According to the presentation, Pain Guardian is a fraud, waste, and abuse clinical program. The researchers evaluated the effectiveness of this program by analyzing pharmacy claims data.
Dr Taddei-Allen and colleagues conducted a retrospective study using opioid pharmacy claims data from 2014 and 2015. Study participants included WellDyneRx members aged at least 18 years who were enrolled in a prescription plan and paid pharmacy claims for opioids. They identified opioid users and compared claims data from before and after Pain Guardian implementation for patients with utilization greater than 30, 90, and 180 days. Patients were also assigned risk scores based on a variety of factors, which were compared before and after implementation of the program.

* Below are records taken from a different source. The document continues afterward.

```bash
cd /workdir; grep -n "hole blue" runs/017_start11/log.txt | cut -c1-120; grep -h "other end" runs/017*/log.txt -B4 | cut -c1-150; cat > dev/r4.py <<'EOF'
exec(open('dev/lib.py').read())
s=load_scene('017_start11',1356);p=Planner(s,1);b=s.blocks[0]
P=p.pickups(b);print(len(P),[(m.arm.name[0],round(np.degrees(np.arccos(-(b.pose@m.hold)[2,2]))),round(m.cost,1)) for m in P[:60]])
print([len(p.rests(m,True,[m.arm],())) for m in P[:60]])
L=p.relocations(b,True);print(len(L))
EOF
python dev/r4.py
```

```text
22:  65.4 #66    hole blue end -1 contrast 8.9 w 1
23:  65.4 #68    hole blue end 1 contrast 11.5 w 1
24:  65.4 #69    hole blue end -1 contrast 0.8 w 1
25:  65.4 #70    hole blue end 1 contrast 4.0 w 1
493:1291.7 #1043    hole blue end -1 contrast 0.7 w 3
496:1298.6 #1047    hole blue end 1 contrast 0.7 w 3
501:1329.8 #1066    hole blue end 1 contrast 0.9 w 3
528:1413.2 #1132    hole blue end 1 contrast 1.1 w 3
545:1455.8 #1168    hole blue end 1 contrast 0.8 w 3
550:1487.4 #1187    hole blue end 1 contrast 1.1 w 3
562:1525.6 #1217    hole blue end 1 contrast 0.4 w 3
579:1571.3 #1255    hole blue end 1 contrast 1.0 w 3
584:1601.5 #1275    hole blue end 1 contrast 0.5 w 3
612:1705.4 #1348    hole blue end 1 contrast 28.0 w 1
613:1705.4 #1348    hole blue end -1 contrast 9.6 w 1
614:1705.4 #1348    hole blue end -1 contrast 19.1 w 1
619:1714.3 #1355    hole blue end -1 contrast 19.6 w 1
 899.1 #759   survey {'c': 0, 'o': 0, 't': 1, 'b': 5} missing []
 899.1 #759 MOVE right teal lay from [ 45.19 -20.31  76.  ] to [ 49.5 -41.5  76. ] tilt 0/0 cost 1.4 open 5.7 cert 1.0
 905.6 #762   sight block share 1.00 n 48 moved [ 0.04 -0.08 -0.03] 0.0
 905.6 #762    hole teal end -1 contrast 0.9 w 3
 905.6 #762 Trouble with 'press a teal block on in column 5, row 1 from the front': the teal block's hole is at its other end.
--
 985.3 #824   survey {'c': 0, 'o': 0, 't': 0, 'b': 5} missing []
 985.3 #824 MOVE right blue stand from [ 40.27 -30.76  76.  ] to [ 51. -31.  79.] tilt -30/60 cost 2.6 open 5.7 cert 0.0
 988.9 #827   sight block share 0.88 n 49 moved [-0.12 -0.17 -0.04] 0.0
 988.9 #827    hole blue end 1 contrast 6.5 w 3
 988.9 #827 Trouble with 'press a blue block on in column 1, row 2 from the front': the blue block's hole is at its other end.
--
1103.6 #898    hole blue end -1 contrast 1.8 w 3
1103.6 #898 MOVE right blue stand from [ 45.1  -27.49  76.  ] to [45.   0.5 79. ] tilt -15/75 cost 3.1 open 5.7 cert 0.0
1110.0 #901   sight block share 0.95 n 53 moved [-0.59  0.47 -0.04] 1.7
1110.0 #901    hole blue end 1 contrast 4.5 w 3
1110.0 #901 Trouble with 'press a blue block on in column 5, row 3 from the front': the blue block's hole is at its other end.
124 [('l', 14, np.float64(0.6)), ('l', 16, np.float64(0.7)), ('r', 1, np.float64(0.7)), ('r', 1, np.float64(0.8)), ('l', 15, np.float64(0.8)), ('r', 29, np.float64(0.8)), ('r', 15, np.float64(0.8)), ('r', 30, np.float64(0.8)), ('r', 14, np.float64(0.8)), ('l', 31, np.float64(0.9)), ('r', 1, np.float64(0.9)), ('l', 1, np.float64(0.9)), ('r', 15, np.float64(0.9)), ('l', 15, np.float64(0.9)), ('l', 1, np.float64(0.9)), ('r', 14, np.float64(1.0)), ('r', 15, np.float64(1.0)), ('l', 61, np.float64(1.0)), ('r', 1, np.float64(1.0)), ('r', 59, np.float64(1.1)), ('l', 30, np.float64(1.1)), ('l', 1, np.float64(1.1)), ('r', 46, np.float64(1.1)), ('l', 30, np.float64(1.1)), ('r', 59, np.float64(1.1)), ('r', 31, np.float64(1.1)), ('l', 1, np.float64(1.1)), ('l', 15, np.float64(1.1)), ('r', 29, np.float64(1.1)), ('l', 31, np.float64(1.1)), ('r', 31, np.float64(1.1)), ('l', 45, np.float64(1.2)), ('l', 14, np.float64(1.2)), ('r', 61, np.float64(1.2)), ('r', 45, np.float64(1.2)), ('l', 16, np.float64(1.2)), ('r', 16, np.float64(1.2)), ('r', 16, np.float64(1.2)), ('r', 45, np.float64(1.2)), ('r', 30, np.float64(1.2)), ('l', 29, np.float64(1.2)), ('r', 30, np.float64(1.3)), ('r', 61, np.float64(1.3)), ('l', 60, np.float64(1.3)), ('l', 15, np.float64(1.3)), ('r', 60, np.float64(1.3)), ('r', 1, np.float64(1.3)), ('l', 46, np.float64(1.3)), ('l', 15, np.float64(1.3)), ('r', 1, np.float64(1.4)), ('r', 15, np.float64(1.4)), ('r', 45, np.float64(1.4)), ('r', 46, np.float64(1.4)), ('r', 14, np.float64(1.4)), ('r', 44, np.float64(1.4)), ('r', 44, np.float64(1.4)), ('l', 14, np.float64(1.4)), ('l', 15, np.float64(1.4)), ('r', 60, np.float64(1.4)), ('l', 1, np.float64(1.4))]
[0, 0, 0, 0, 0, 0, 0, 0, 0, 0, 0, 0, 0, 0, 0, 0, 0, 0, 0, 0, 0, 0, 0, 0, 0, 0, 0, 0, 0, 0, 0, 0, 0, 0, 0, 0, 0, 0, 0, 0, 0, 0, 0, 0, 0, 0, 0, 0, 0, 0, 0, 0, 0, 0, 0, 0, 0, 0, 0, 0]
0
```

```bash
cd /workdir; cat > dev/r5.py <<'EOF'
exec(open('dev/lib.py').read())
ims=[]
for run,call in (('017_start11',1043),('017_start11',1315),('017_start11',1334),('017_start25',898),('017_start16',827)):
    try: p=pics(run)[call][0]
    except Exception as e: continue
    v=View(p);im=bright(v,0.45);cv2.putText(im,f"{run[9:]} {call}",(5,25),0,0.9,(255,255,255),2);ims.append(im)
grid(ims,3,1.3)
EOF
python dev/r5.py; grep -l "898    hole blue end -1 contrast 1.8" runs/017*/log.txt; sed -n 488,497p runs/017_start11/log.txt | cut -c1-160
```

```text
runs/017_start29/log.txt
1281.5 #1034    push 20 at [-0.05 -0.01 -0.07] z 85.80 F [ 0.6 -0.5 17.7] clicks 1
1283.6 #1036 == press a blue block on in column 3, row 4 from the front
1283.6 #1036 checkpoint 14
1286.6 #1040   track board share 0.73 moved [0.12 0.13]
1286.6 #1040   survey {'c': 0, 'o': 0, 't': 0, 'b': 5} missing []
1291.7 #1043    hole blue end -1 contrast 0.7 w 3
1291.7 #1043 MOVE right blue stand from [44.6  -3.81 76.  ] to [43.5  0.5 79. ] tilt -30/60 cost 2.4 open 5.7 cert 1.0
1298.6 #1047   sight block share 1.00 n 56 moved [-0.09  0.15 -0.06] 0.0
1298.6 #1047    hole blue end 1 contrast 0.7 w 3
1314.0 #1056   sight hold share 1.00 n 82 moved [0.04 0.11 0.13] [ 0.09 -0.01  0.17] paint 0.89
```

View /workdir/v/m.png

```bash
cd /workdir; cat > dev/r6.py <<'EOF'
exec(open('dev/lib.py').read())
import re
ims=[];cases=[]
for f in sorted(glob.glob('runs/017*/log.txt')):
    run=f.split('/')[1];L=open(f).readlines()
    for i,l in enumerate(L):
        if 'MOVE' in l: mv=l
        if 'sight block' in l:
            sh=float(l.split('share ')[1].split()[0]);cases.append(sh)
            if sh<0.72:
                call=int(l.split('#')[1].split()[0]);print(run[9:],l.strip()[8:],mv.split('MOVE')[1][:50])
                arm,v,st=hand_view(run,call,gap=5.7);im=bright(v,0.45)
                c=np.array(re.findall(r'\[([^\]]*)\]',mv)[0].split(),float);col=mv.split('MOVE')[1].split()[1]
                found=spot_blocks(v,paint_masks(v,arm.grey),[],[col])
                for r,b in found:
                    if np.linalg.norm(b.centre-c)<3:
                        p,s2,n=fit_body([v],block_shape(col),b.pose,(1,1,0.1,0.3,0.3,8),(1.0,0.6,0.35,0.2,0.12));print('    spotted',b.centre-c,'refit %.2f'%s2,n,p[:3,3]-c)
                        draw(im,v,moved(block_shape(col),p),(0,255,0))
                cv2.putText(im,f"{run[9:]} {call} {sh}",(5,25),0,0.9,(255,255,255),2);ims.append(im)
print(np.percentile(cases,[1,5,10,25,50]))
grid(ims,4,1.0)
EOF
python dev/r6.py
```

Study results showed that patients with at least one opioid prescription decreased by 12% between 2014 and 2015, from 3701 unique opioid utilizers to 3250 (P < .001). Furthermore, the proportion of long-term opioid users decreased significantly. Results showed that 30-day users decreased by 27%, 90-day users decrease by 36%, and 180-day users decreased by 36% (P < .001).
The researchers also found that there was a 19% reduction in patients who exceeded the risk score target and a 19% decrease in the price per user per month.
“Using a multi-faceted and multi-pronged approach for opioid management, as opposed to a one-size-fits-all approach, results in the best patient and payer outcomes,” Dr Taddei-Allen and colleagues concluded. “Strategies, such as prior authorization, quantity level limits, pharmacy lock-in, and retrospective drug utilization review, result not only in a decrease in use of opioids, but also mitigate the number of patients exceeding an opioid risk score target.”